Seychelles First Division
- Season: 2019

= 2019 Seychelles First Division =

The 2019 Seychelles First Division is the 40th season of Seychelles First Division, the top-tier football league in Seychelles. The season started on 9 March 2019.

Due to transitional season, the teams are divided into two mini-leagues.

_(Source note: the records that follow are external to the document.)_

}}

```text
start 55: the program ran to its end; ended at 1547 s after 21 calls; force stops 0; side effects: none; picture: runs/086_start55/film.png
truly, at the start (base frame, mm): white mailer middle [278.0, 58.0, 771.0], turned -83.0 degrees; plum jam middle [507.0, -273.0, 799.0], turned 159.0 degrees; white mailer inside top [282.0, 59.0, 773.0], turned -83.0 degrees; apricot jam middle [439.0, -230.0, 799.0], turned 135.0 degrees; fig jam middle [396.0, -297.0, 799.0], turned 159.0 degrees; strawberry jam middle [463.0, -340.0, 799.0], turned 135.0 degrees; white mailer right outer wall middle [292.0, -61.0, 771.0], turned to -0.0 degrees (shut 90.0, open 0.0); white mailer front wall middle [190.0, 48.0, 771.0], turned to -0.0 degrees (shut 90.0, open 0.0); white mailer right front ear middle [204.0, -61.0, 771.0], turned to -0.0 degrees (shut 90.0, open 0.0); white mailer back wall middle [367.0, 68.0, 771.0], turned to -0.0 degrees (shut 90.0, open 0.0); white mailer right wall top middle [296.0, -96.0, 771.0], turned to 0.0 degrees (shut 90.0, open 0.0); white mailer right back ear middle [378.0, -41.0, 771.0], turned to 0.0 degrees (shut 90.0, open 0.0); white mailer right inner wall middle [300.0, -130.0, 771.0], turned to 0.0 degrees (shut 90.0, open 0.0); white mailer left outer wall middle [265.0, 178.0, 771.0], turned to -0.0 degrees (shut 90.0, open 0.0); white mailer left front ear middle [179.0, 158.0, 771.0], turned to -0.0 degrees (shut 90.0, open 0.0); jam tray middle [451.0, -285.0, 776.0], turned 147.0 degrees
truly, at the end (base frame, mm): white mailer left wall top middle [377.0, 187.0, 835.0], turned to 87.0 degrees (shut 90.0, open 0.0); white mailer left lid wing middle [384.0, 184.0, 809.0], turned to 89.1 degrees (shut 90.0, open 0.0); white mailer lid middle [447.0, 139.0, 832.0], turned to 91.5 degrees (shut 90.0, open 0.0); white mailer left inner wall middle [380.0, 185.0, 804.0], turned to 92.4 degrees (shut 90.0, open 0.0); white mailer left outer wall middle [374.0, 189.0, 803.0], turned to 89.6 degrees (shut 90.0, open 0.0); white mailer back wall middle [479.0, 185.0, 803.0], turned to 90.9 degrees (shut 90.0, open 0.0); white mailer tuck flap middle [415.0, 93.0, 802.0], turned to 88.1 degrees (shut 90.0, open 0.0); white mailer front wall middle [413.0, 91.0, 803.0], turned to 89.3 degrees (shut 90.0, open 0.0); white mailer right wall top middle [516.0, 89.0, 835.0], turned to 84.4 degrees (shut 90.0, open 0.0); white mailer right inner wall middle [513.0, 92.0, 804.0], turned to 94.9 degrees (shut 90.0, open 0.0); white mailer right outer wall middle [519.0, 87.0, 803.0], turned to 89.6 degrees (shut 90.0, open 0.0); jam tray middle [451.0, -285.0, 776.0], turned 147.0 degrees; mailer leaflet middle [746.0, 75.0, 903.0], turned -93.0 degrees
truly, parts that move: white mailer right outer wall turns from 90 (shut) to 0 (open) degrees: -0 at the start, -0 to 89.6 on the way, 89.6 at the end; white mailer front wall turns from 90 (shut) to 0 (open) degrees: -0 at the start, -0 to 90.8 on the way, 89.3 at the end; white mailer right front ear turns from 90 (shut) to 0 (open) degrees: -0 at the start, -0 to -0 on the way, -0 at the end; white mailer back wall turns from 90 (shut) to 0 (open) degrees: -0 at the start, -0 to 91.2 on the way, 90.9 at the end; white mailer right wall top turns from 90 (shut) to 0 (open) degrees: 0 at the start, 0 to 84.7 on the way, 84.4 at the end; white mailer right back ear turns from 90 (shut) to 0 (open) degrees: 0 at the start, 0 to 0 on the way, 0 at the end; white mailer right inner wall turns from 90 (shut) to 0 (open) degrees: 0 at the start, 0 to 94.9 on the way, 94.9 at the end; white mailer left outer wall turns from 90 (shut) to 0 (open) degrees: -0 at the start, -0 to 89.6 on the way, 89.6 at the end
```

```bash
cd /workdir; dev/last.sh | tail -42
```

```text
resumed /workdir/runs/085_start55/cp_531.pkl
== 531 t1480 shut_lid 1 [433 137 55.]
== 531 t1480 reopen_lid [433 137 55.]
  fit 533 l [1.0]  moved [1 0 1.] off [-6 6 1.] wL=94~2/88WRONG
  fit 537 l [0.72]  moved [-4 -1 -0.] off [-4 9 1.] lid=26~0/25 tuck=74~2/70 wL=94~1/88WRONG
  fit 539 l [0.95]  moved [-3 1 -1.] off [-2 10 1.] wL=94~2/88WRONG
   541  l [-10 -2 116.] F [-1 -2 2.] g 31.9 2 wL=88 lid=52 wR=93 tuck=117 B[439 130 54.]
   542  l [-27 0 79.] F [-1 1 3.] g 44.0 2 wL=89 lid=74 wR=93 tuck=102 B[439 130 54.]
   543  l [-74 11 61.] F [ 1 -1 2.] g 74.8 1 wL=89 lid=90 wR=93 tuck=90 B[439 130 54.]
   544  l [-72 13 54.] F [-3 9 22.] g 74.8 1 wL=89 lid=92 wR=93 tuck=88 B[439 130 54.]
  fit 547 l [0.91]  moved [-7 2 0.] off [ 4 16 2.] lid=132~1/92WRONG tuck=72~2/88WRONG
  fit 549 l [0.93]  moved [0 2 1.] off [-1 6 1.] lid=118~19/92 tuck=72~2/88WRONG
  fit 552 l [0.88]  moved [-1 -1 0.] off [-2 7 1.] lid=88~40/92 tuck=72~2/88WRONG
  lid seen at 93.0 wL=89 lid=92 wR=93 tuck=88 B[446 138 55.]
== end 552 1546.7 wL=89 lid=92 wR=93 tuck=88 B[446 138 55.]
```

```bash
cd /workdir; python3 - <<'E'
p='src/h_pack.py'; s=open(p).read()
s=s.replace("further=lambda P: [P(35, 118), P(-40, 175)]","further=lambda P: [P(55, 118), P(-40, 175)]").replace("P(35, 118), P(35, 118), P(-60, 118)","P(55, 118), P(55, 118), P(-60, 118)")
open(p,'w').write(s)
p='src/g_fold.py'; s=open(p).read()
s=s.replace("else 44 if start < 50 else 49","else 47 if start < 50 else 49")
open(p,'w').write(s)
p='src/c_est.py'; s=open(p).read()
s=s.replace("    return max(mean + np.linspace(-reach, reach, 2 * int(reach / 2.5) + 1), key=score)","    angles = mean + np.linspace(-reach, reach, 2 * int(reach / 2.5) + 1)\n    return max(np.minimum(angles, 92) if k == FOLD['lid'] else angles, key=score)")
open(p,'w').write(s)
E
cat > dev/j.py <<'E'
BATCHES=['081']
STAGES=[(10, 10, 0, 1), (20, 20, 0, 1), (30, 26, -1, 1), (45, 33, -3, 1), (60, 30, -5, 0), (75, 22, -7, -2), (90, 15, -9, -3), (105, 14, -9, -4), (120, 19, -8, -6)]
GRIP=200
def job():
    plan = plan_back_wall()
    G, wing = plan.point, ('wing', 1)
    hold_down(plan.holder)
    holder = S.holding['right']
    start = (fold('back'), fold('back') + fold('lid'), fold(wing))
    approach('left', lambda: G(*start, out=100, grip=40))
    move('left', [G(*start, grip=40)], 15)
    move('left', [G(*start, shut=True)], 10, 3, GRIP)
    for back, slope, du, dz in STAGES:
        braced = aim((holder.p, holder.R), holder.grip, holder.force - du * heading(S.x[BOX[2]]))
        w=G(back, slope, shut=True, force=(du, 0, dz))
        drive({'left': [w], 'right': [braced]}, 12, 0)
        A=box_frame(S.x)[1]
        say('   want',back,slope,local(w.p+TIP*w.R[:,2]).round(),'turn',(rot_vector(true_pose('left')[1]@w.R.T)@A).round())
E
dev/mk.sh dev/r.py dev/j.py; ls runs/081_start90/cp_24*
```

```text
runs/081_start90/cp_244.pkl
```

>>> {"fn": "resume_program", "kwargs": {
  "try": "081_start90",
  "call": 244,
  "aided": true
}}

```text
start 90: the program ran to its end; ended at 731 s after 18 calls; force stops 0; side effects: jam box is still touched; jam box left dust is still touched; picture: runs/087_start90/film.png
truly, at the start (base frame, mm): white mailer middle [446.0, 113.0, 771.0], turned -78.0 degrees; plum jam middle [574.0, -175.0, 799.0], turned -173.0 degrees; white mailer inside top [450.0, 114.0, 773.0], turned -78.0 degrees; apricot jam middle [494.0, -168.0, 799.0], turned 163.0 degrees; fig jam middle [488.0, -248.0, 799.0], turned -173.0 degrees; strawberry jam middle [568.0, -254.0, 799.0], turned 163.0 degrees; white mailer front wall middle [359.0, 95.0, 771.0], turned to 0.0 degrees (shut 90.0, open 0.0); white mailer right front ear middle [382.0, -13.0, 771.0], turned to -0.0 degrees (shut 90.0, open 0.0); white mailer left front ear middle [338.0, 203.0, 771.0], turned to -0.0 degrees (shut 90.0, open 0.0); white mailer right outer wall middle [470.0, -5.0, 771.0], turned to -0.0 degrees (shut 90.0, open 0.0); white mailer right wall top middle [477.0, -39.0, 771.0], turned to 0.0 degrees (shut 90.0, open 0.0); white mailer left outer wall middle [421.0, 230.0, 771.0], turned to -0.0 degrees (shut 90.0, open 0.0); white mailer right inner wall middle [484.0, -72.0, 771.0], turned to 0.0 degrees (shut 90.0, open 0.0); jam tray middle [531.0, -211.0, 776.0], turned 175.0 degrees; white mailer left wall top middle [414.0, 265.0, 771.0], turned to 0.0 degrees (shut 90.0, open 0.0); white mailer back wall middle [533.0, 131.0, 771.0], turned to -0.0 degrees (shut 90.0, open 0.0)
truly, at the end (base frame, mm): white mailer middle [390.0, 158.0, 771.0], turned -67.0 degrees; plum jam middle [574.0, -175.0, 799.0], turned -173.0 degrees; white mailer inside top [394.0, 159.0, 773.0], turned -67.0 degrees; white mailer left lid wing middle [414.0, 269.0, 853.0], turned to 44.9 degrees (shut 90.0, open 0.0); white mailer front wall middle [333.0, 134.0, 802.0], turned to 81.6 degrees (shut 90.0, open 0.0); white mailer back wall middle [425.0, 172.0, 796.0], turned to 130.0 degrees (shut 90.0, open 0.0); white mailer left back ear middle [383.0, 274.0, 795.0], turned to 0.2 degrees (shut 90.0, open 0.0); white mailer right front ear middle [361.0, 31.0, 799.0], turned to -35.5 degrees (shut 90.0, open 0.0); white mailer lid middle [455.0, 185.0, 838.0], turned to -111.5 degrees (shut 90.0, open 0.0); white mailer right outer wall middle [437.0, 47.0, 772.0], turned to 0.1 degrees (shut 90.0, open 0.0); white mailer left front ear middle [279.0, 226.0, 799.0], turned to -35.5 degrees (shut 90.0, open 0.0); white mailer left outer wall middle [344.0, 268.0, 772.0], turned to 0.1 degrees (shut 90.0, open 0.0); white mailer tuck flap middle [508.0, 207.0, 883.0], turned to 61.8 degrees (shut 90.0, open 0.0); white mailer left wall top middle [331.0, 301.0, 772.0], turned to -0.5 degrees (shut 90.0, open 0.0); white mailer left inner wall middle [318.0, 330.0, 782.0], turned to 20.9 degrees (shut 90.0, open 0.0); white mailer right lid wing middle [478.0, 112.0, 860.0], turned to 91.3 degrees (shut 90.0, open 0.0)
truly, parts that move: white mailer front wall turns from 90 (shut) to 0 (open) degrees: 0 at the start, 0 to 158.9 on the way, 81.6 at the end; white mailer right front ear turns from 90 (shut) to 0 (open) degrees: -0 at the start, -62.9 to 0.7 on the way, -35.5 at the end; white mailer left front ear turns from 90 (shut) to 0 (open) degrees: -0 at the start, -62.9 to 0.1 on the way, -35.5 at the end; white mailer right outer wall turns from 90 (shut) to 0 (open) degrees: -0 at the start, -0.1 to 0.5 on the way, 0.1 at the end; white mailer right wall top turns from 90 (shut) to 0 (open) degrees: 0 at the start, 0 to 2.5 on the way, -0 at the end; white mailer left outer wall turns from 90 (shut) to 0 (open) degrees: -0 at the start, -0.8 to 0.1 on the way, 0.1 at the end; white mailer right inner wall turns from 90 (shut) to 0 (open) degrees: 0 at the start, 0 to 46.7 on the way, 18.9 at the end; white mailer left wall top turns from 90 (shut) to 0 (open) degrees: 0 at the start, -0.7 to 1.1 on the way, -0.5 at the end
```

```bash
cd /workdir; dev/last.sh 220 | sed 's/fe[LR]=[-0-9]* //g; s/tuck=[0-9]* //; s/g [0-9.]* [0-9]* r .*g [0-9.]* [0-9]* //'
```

There are no official overall champions.

==Mahé League==
Some results are unknown and have been inferred.

| Pos | Team | Pld | W | D | L | GF | GA | GD | Pts |
|---|---|---|---|---|---|---|---|---|---|
| 1 | Northern Dynamo | 11 | 7 | 3 | 1 | 19 | 11 | +8 | 24 |
| 2 | Saint Louis Suns United | 11 | 6 | 4 | 1 | 22 | 13 | +9 | 22 |
| 3 | Saint Michel | 12 | 5 | 6 | 1 | 26 | 12 | +14 | 21 |
| 4 | Foresters (Mont Fleuri) | 9 | 3 | 4 | 2 | 14 | 11 | +3 | 13 |
| 5 | Red Star Defence Forces | 10 | 3 | 2 | 5 | 13 | 12 | +1 | 11 |
| 6 | Victoria City | 12 | 2 | 4 | 6 | 15 | 29 | −14 | 10 |
| 7 | Au Cap | 11 | 0 | 1 | 10 | 12 | 33 | −21 | 1 |

==Inner-Island League==

Some results are unknown and have been inferred.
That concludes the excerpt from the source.